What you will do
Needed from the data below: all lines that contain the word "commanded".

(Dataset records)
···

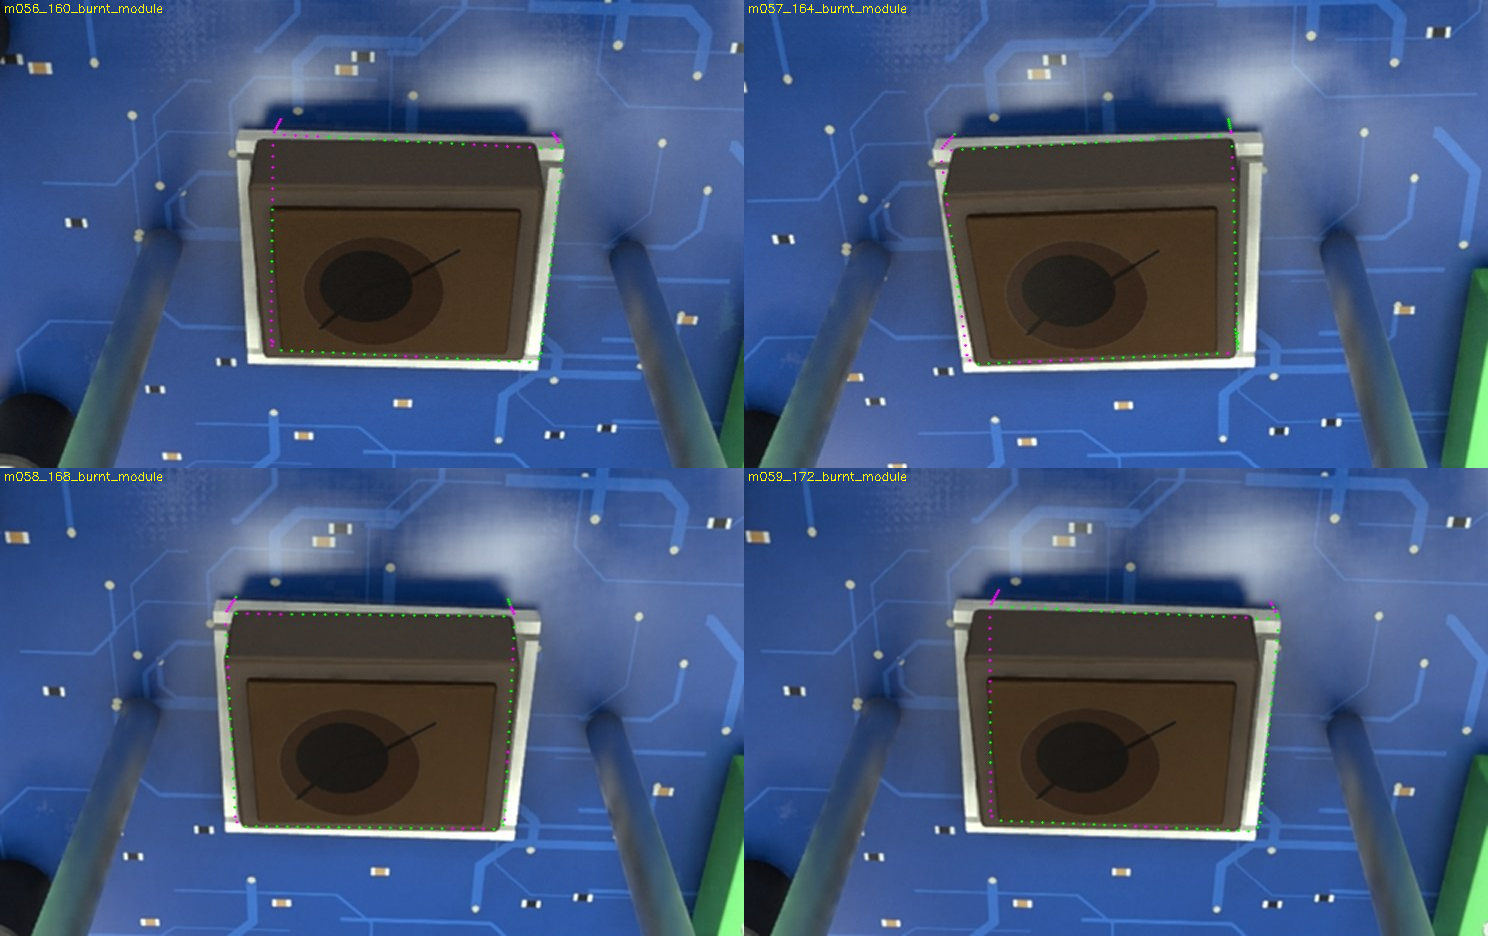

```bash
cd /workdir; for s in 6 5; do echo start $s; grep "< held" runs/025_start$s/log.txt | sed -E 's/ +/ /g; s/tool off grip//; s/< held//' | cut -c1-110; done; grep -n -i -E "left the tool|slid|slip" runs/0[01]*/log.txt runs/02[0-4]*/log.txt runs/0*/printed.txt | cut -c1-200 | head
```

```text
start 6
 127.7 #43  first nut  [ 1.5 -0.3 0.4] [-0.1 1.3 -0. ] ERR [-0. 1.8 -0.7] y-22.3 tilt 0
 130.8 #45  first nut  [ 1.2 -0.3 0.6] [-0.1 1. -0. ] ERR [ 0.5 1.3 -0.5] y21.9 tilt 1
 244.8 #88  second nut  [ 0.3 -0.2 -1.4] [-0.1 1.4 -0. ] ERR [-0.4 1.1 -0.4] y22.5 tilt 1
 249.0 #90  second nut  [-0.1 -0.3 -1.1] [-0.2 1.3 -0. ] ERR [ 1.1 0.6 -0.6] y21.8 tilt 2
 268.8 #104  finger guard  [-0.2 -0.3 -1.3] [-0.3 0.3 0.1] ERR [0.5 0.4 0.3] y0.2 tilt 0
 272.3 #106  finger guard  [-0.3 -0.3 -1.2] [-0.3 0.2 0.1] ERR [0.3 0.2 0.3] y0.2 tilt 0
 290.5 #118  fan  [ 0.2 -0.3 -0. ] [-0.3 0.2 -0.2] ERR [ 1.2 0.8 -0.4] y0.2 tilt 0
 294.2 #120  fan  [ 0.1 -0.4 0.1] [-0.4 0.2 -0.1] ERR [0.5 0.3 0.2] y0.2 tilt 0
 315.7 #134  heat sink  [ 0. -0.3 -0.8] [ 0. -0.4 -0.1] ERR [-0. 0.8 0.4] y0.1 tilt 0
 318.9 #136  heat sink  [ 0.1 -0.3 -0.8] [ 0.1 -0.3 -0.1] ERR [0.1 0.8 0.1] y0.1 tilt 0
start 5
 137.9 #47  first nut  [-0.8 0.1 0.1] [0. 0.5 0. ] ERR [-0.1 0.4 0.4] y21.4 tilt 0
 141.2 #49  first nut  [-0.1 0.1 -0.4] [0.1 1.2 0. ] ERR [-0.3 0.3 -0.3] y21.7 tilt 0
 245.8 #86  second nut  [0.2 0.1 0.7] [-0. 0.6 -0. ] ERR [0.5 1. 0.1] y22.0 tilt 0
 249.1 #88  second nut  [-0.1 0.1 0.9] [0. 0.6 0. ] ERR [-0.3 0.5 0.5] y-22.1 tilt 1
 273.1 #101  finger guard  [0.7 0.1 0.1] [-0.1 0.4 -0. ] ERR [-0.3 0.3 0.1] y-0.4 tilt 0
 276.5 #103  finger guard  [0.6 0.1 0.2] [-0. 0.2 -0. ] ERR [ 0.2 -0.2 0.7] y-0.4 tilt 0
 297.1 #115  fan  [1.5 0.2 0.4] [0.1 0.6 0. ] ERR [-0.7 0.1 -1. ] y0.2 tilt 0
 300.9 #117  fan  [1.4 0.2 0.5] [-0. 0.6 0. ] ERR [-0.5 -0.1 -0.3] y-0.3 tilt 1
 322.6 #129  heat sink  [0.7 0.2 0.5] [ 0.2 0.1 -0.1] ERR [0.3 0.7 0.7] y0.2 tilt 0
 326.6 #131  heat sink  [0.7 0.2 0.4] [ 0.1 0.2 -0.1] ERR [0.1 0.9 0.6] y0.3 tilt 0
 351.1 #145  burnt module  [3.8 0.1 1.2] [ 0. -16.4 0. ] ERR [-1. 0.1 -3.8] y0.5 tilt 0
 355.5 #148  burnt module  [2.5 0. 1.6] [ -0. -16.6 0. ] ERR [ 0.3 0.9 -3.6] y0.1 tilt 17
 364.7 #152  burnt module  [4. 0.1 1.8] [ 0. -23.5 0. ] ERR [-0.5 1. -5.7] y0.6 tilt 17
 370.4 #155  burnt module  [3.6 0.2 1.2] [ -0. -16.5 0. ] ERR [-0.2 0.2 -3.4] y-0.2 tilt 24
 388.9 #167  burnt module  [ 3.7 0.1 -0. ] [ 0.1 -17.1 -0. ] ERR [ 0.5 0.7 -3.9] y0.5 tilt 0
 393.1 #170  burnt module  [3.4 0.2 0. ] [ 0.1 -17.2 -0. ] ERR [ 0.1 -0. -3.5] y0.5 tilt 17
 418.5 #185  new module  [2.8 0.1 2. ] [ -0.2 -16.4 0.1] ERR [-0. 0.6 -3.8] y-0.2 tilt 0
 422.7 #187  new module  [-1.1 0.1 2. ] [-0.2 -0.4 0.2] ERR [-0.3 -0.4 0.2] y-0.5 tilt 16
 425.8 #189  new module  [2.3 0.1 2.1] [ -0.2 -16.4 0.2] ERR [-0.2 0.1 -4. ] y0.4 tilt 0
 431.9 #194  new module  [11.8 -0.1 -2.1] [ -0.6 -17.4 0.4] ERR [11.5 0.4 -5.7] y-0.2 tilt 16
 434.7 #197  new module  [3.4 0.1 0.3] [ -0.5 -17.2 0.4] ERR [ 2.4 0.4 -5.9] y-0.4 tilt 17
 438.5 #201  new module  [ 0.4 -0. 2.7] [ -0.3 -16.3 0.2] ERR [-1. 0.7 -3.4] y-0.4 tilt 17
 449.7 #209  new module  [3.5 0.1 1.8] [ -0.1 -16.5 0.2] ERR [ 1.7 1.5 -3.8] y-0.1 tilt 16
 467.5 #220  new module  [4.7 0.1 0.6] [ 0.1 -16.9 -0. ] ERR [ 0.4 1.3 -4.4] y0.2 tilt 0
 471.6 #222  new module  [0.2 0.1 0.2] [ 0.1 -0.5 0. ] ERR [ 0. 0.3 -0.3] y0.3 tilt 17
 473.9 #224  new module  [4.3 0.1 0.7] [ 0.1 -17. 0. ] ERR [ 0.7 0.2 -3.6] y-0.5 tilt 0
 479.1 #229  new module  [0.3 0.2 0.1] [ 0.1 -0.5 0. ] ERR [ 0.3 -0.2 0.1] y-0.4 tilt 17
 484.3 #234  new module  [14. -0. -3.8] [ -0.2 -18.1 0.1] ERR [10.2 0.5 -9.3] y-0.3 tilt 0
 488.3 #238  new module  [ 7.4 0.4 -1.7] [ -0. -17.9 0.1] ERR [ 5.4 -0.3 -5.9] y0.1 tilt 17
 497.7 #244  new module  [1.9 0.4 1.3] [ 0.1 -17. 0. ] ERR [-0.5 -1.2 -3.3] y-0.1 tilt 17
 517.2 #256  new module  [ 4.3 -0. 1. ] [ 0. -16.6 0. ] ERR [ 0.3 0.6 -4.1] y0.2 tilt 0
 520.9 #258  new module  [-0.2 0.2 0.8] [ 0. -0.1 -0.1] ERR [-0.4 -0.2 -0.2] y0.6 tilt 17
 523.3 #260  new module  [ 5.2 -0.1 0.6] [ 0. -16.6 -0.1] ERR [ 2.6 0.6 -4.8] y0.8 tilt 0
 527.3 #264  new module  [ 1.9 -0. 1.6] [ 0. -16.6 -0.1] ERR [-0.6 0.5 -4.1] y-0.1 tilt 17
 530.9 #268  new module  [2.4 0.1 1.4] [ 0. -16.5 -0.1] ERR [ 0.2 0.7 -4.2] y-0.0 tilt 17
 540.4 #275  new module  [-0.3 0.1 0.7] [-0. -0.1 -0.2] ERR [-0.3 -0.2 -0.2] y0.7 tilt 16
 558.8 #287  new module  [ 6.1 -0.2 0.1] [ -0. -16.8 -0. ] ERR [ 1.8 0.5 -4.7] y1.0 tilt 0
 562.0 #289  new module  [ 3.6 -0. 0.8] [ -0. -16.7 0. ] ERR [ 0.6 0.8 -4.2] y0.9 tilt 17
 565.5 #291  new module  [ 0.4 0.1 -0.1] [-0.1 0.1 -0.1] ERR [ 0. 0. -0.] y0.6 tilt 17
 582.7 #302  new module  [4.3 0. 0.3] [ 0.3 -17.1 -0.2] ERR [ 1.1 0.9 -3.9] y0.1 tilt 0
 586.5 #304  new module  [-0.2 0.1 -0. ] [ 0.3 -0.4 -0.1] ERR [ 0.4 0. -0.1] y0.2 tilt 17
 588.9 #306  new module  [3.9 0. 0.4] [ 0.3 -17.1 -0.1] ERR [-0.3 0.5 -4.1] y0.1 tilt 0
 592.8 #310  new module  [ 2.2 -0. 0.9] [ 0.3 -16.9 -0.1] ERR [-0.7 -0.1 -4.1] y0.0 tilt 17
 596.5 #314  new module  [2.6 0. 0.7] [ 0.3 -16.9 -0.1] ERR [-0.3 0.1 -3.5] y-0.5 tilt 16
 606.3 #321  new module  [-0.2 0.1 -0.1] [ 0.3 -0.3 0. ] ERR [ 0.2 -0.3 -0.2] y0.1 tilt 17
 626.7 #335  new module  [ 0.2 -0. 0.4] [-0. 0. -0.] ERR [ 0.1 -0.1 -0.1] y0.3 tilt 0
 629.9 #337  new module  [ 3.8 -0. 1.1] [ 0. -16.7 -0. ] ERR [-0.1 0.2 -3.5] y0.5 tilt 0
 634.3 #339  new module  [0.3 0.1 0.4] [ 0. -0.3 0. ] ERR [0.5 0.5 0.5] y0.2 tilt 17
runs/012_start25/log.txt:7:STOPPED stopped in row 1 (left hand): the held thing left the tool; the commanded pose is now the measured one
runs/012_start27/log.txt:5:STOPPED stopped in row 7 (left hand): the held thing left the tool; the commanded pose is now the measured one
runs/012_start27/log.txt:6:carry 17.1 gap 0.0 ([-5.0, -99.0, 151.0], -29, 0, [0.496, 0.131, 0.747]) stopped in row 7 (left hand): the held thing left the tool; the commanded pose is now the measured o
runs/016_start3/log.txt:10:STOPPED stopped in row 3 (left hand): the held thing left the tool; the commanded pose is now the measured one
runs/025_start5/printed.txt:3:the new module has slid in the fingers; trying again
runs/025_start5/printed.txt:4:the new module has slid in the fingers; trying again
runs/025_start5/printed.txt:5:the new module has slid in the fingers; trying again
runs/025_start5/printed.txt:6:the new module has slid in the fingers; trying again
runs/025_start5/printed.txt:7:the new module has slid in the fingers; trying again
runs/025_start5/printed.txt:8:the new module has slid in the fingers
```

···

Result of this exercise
runs/012_start25/log.txt:7:STOPPED stopped in row 1 (left hand): the held thing left the tool; the commanded pose is now the measured one
runs/012_start27/log.txt:5:STOPPED stopped in row 7 (left hand): the held thing left the tool; the commanded pose is now the measured one
runs/012_start27/log.txt:6:carry 17.1 gap 0.0 ([-5.0, -99.0, 151.0], -29, 0, [0.496, 0.131, 0.747]) stopped in row 7 (left hand): the held thing left the tool; the commanded pose is now the measured o
runs/016_start3/log.txt:10:STOPPED stopped in row 3 (left hand): the held thing left the tool; the commanded pose is now the measured one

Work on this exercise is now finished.